Davantage, l’annonce récemment faite par le premier ministre prévoit la centralisation des responsabilités opérationnelles et financières de l’évaluation et de la prise-en-charge des MNAs. Effectuée par l’État et non plus par les départements, les démarches préalables à une prise-en-charge des MNAs seront donc distinguées de celles qui seront encore appliquées aux enfants nationaux. Là, nous estimons qu’est entreprise une sortie progressive du traitement dévolu aux MNAs depuis le cadre juridique de la protection de l’enfance vers un traitement administratif exclusivement encadré par le droit des étrangers. Nous craignons ici une tendance politique affichée désireuse d’opérer une segmentation des protections réservées à l’enfance sur la base de la nationalité, tandis qu’une inquiétude renouvelée porte sur l’absence de concertation – entre la société civile et le corps politique – ayant précédé cette déclaration.

Successivement, lorsqu’une estimation négative de la minorité et un refus de prise en charge sont décidées au niveau administratif, les jeunes déboutés ne peuvent faire valoir aucun droit. Ils ne sont ni considérés en tant que mineurs en danger (au titre de la protection de l’enfance) ni estimés majeurs, ceci leur ôtant le droit d’accéder aux services sociaux pour personnes adultes en situation précaire.
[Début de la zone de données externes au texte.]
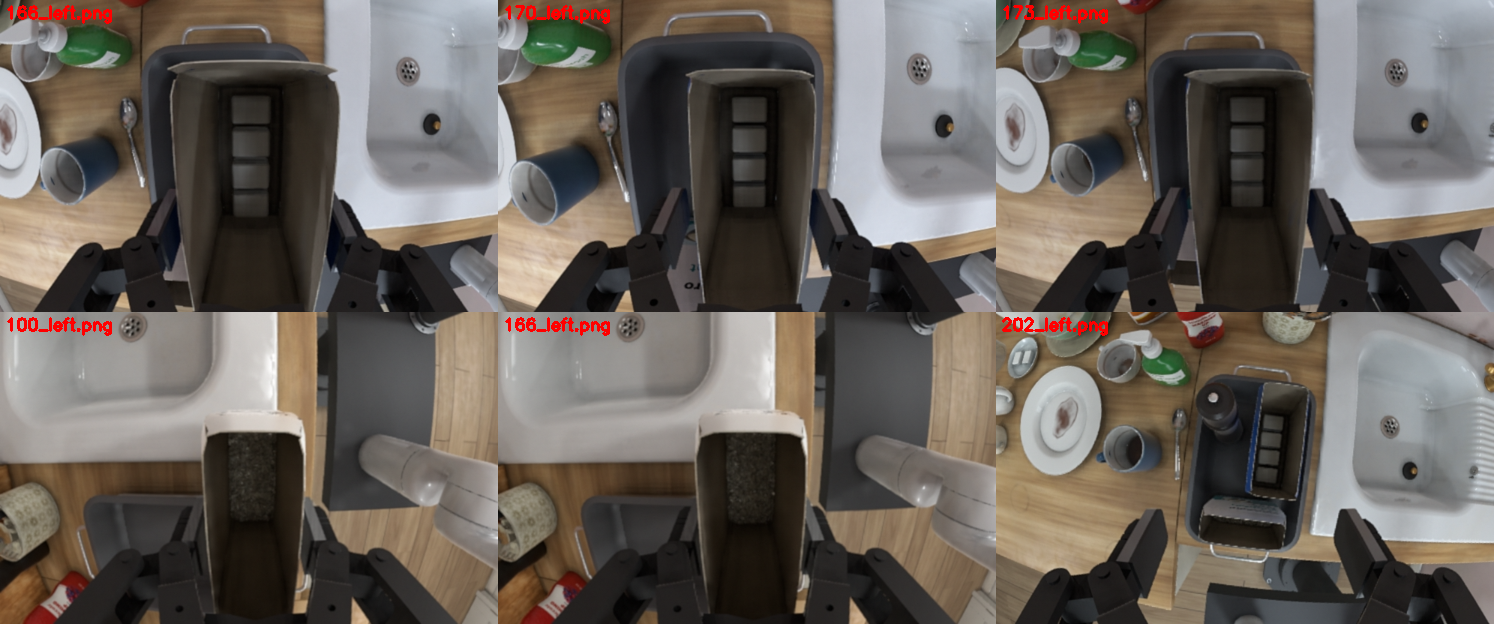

Sans identité juridique, sans abri, sans ressource financière et sans soin, l’intégrité psychologique et physique du jeune débouté est fortement menacée. Pis, un tel contexte peut être susceptible d’accroître la propension aux faits de délinquance chez une population vouée à la plus extrême des précarités, ce qui ne semble heureusement pas être le cas sur la ville de Poitiers. Par notre pratique quotidienne, par les observations issues de notre expérience et que nous avons collectées, nous pouvons témoigner du courage et de la détermination de la plupart de ces jeunes à œuvrer pour leur avenir, pour un futur qu’ils désirent le plus favorable possible en s’intégrant convenablement dans notre société.

Il nous semble aujourd’hui important de soutenir ces volontés en évitant d’ériger de nouveaux obstacles accentuant leur précarité.

Notre inquiétude principale trouvera une voie de résolution par le maintien d’une protection suffisante et la facilitation de l’accès aux démarches administratives et juridiques tout au long des parcours judiciaires entrepris par les jeunes déboutés de la protection de l’enfance en phase administrative, notamment lors de la procédure de recours adressée au juge des enfants. Ce sont des aspects centraux de l’accompagnement qui doit être réservé à ce public. Par extension, les actions solidaires de soutien dédiées aux jeunes délaissés ne peuvent incomber aux seules structures associatives et aux citoyens et citoyennes sensibles à leur destin.

Une telle résolution ne constituera pas une réponse exhaustive à la totalité des besoins revenant aux Mineurs Non Accompagnés. Néanmoins, elle constitue un préambule indispensable qu’il est prioritaire de mettre en œuvre. Un projet politique, institutionnel et civique désireux de voir s’accomplir son souhait d’une société apaisée, juste et soucieuse de la qualité de vie de ses citoyens ne peut se départir de telles obligations. Ce ne sera qu’au regard de ces changements que le bien-être de tous sera autorisé et préservé.